Don't rush your decision - everything will fall into place.

AmericanBullMom
October 16th, 2008, 10:02 AM
It sounds like you really don't want to move right now, I would listen to that little voice inside. I don't think you should hold him back from this job, I think you should let him go and you should say and finish your college. When you are done, then join him. If your love is strong, then it will survive, if it is not, you haven't given up anything and there are no regrets.

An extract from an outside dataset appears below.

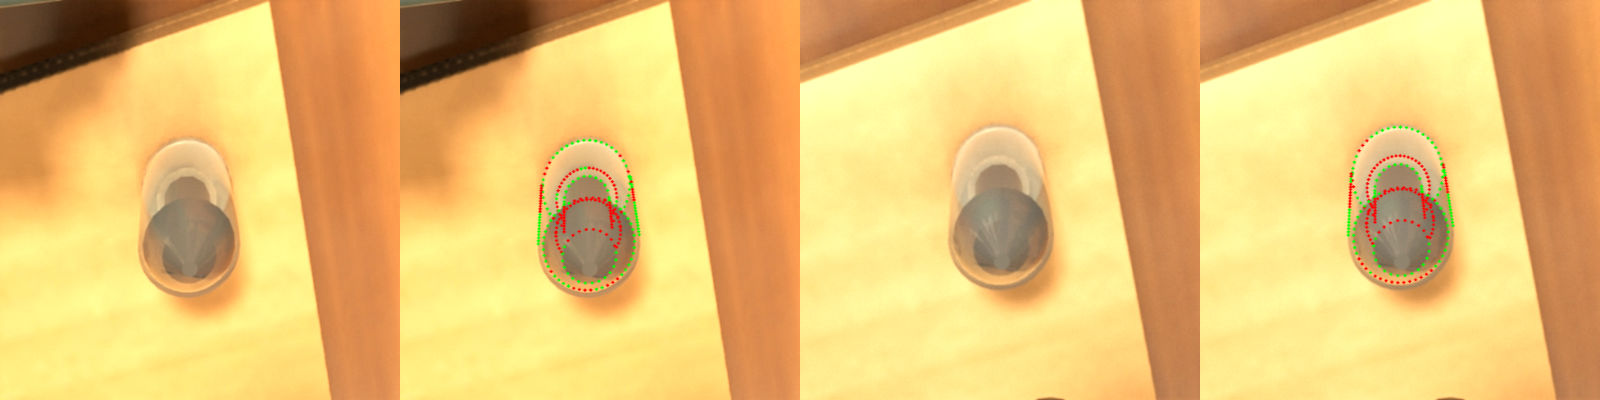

this is exactly what our plans are for right now. He leaves in December, and I'm staying behind and moving back home to my mothers. I think it will give us both time to see if this is what we both really want. I so want to be with him, he is such an amazing person, and I know its corny, but he "completes" me... I cant say thank you enough to all of you that have said so many helpful things.... Its so wonderful to have a group of people that are soo willing to help out, even when you have never met me... thank you!:angel:

AmericanBullMom
October 16th, 2008, 10:04 AM
I always said"home is where the heart is",having been married now 42+years,moved several times,have lived in Austria,Germany and of course Sweden.
We moved Sweden to Canada,moved back to Sweden,then back to Canada where we have stayed and happily so,I would have followed him anywhere:laughing:
I think if you really love someone,you compromise,but if you have doubts,an engagement-ring is not going to change anything.
Atlanta is not that far from Florida,I cried buckets when I left my mom and my friends and we moved to the other side of the world.
But I was with the man whom I loved and we quickly made new friends and a new life.
I would let the boyfriend move to Atlanta and you finish your College,then you decide whether you want to move or not,at 20yrs old,you are not too young to cut the apron-strings.